Lunn J E, Price G D, Furbank R T
CSIRO Plant Industry, Canberra, ACT, Australia.
Plant Mol Biol. 1999 May;40(2):297-305. doi: 10.1023/a:1006130802706.
Sucrose is one of several low-molecular-weight compounds that cyanobacteria accumulate in response to osmotic stress and which are believed to act as osmoprotectants. The genome of the cyanobacterium Synechocystis sp. PCC 6803 contains a 2163 bp open reading frame (ORF) that shows similarity to genes from higher plants encoding sucrose-phosphate synthase (SPS), the enzyme responsible for sucrose synthesis. The deduced amino acid sequence shows 35-39% identity with known higher-plant SPS sequences.
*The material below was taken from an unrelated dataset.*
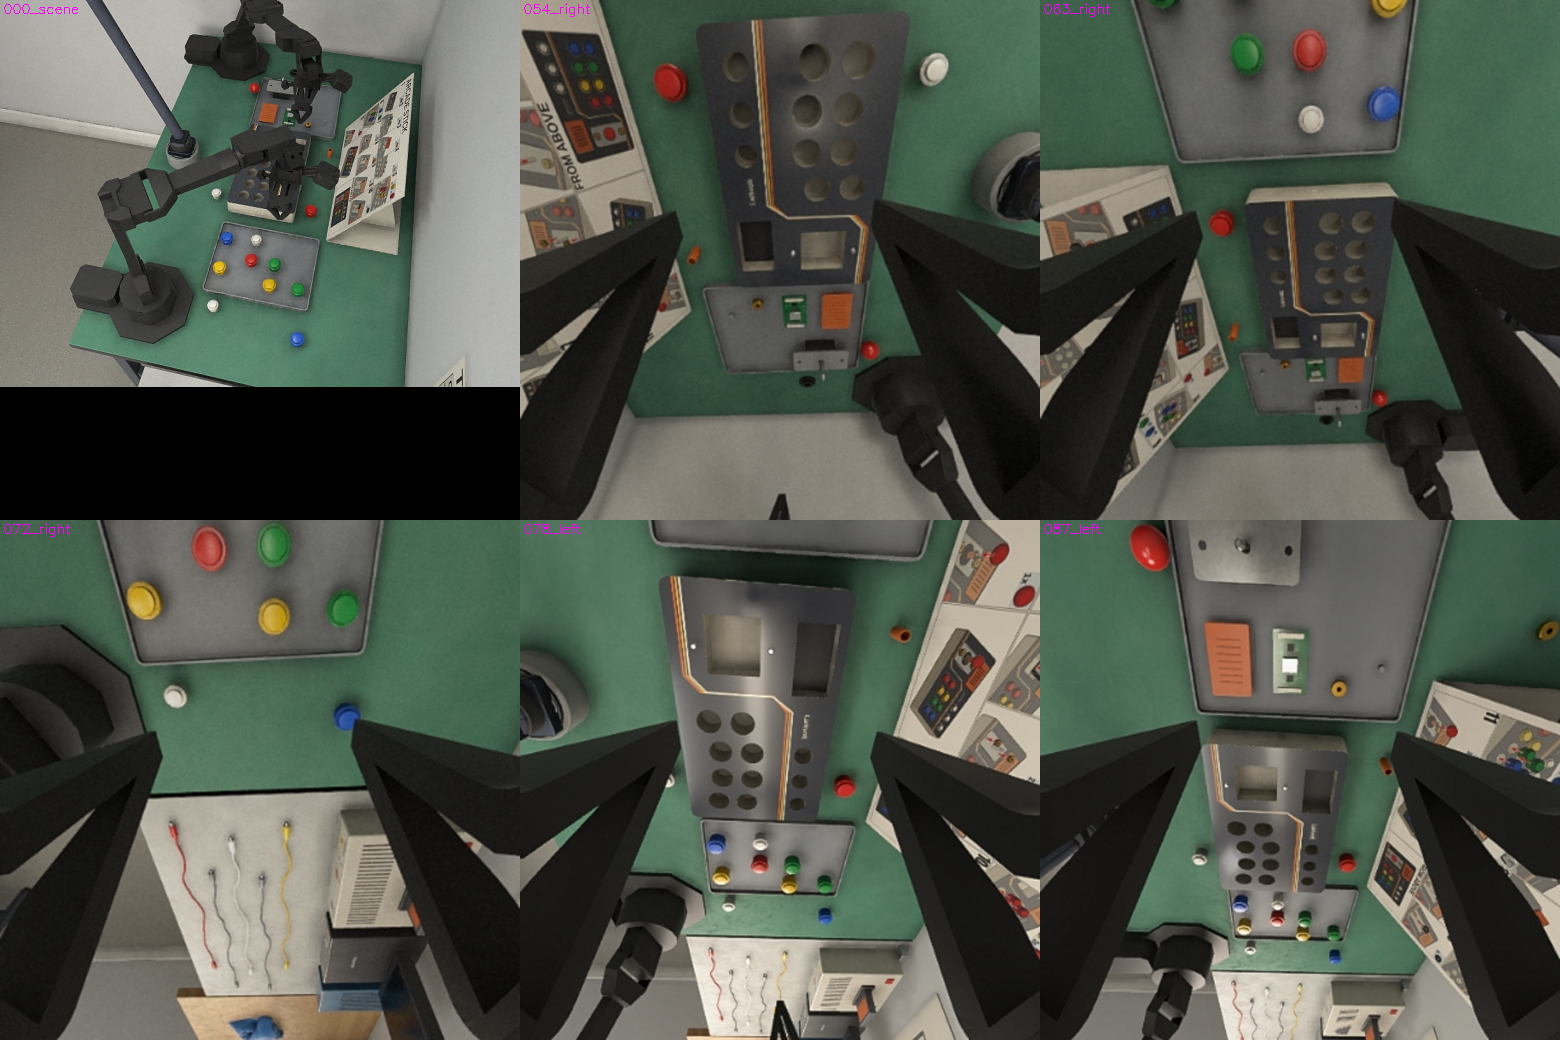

The putative Synechocystis sps gene was cloned from genomic DNA by PCR amplification and expressed as a His6-tagged amino-terminal fusion protein in Escherichia coli. The expressed protein was purified and shown to be a functional SPS enzyme, confirming the identity of the ORF, which is the first sps gene to be cloned from a prokaryotic organism. The Synechocystis SPS has a molecular mass of 81.5 kDa, which is smaller than the typical higher-plant SPS subunit (117-119 kDa), and lacks the phosphorylation site motifs associated with light- and osmotic stress-induced regulation of SPS in higher plants. The enzyme has Km values for UDPG1c and Fru6P of 2.9 mM and 0.22 mM, respectively, with a Vmax of 17 micromol per minute per mg protein and a pH optimum of 8.5. Unlike the higher-plant enzyme, ADPG1c, CDPG1c and GDPG1c can substitute for UDPG1c as the glucosyl donor with Km values of 2.5, 7.2 and 1.8 mM, respectively. The enzyme is activated by Mg2+ but not by G1c6P, and is only weakly inhibited by inorganic phosphate. The purified protein was used to raise a high-titre antiserum, which recognises a low-abundance 81 kDa protein in Synechocystis sp. PCC 6803 extracts. There was no apparent increase in expression of the 81 kDa protein when the cells were exposed to moderate salt stress, and SPS activity was very low in extracts from both unstressed and salt-stressed cells. These results and the lack of evidence for sucrose accumulation in Synechocystis sp. PCC6803 lead to the conclusion that expression of the sps gene plays no obvious role in adaptation to osmotic stress in this species.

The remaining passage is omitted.